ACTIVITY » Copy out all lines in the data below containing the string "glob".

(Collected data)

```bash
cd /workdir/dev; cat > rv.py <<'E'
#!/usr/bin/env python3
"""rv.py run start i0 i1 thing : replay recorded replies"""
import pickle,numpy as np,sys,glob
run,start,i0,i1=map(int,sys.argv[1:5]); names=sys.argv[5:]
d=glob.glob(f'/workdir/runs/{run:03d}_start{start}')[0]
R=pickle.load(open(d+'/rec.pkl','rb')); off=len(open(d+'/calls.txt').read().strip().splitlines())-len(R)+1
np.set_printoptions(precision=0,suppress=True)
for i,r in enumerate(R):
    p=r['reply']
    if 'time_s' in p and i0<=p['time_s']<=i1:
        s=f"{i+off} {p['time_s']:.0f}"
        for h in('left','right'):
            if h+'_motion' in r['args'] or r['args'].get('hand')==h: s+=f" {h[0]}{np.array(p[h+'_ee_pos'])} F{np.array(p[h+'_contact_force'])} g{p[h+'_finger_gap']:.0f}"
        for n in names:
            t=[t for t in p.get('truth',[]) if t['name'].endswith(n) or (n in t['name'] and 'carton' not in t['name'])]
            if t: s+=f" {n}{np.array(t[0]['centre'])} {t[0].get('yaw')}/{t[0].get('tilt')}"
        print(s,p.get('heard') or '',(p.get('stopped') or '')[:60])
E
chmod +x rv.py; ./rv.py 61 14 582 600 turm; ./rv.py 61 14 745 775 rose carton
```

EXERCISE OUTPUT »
import pickle,numpy as np,sys,glob
d=glob.glob(f'/workdir/runs/{run:03d}_start{start}')[0]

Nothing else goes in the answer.